From public opinion to monetary policy, recessions have shaped how our nation views investments, risk, and the role of government. Most people can remember the lasting effects of the late 90’s tech bubble and the Great Recession, but there have been many other economic downturns in U.S. history that pre-date modern memory. This 3-part series will explore the catalysts for some of the most influential recessions in U.S. history, steps taken to repair the economy in their wake, and how these events changed the nation.
Keep in mind that recessions don’t occur in a bubble. Each economic contraction is influenced by the politics and people of the time – sometimes in conjunction with unforeseen shocks to the system. This article explores the earliest recessions in our nation’s history, from the founding of the country up to the Great Depression. Be sure to follow ADM on LinkedIn, Twitter or Facebook so you don’t miss the remaining articles in this series!
The Panic of 1797
In the newly formed U.S., land speculation was a popular venture following the American Revolution.

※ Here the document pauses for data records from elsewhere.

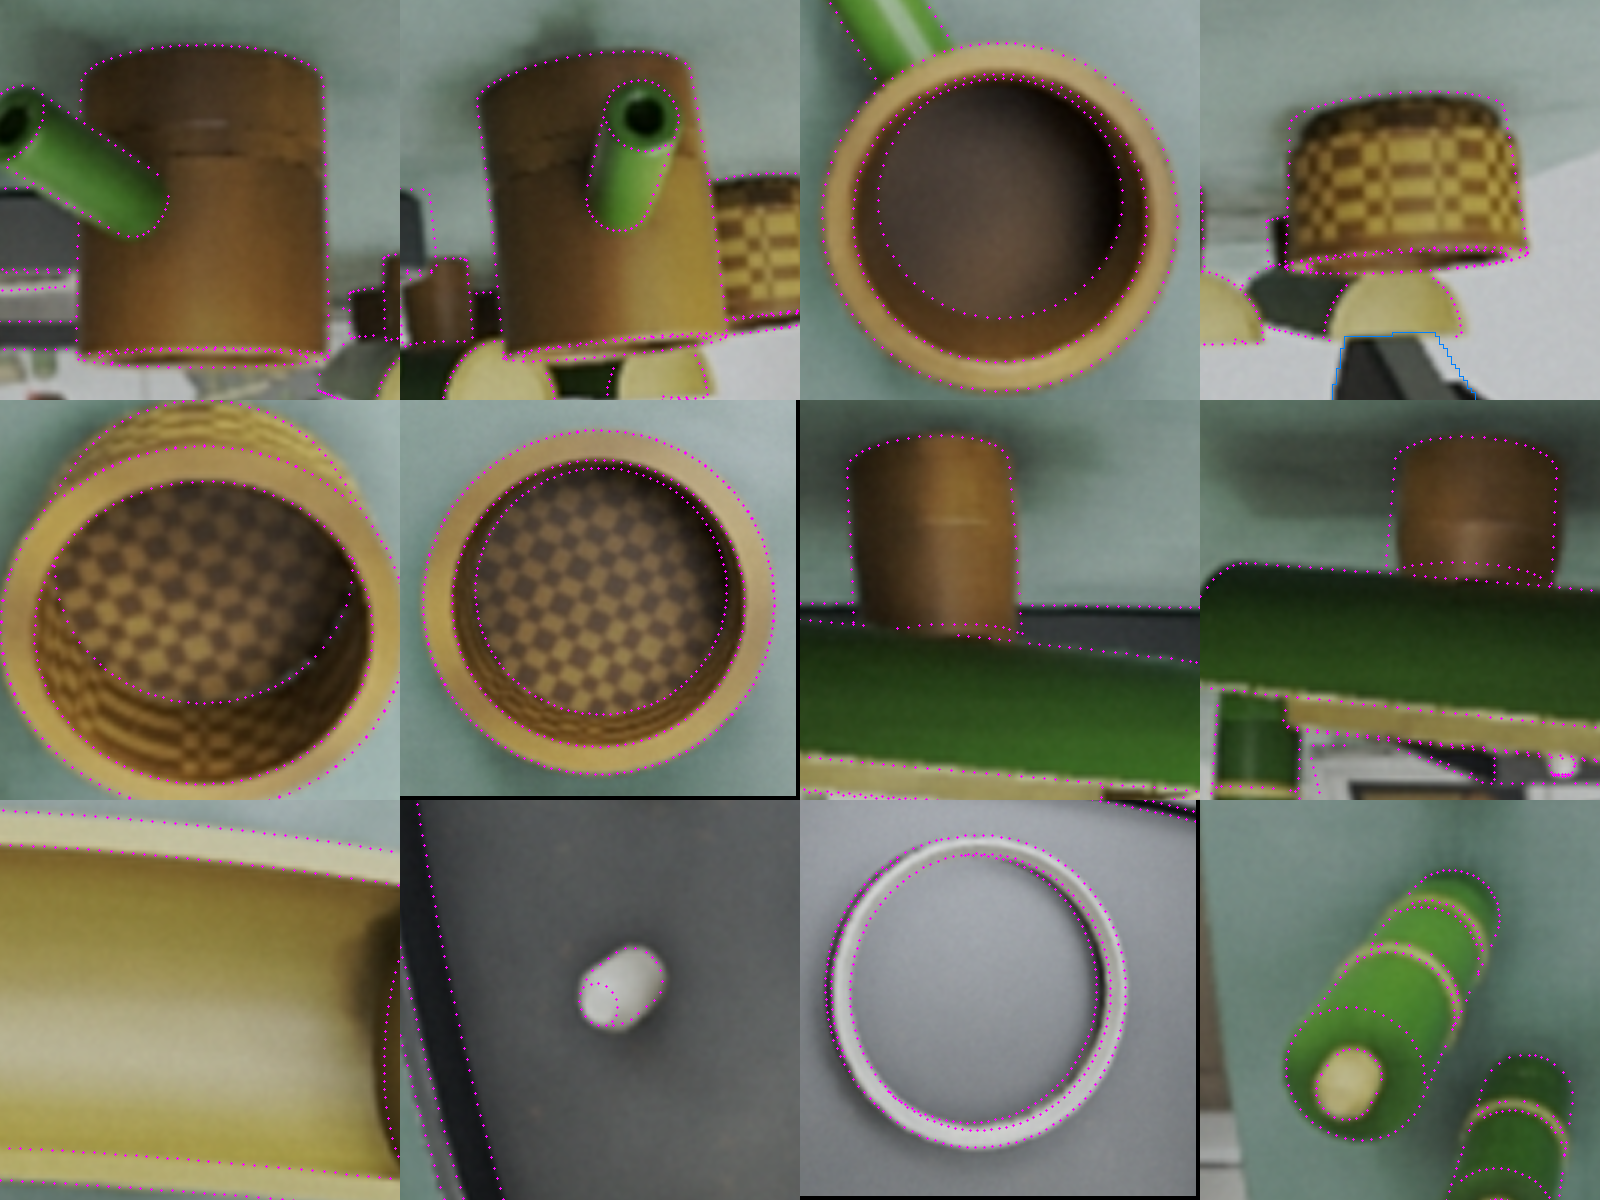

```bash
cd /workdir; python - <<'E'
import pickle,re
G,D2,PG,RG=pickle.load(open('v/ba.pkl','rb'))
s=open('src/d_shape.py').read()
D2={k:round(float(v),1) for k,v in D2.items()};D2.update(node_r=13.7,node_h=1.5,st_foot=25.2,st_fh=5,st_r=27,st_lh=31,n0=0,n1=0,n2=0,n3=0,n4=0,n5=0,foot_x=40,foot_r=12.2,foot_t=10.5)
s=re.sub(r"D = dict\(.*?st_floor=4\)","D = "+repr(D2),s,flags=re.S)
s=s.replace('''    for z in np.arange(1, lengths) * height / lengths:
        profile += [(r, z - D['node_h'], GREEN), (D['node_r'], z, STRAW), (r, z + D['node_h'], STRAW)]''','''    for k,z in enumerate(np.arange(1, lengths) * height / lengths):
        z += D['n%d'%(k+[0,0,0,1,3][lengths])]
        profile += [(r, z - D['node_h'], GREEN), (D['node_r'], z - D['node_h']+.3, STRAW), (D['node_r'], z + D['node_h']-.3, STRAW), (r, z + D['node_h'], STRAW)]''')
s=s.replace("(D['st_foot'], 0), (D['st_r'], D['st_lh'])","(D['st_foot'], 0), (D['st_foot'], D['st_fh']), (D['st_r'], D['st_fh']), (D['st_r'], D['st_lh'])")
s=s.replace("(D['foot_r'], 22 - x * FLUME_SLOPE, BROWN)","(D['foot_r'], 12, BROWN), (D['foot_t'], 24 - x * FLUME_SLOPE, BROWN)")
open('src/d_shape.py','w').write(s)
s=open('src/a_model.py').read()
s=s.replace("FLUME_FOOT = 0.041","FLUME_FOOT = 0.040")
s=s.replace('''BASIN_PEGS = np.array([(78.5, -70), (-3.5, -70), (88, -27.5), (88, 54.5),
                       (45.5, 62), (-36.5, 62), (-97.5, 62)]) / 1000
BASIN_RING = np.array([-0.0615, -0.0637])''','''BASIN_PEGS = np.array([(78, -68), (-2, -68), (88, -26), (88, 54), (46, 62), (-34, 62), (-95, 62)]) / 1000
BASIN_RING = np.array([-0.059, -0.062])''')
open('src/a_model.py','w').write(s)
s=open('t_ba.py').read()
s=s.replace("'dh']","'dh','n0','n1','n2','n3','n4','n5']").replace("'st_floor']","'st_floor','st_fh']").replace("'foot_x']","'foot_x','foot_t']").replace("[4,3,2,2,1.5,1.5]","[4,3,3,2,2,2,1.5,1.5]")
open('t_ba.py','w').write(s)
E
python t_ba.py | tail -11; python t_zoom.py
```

During this time, investors relied heavily on European investments to make a profit. When foreign investment dwindled, the first recession took place in the United States.
In the late 1790s, The French Revolution tied up most of the capital in France, Great Britain, and other European countries. Consequently, European investors had little money available to fund American land development. To combat the lack of funding, speculators began issuing their own notes to fund their investments. This commercial paper was often backed by claims to land in the Western U.S. Unfortunately, much of that land was of poor quality and titles were often unclear. These limitations decreased interest from the remaining foreign investors.
Compounding the problems of poorly secured commercial paper, the U.S. credit system was disrupted by banking issues in England in 1797. This put pressure on American banks and hastened the collapse of commercial paper issued by land speculators. Some of the biggest land speculators were forced to declare bankruptcy. Unpaid debts from the bankrupted speculation businesses resulted in hardships for investors and creditors, both foreign and domestic. Many businesses, especially in Eastern port cities, were shuttered due to investment losses and strain in international trade.
The Panic of 1797 forced Americans to evaluate their dependency on foreign investments and exposed the interconnectedness of American and European banking systems. It also paved the way for the American legal system’s handling of bankruptcy cases.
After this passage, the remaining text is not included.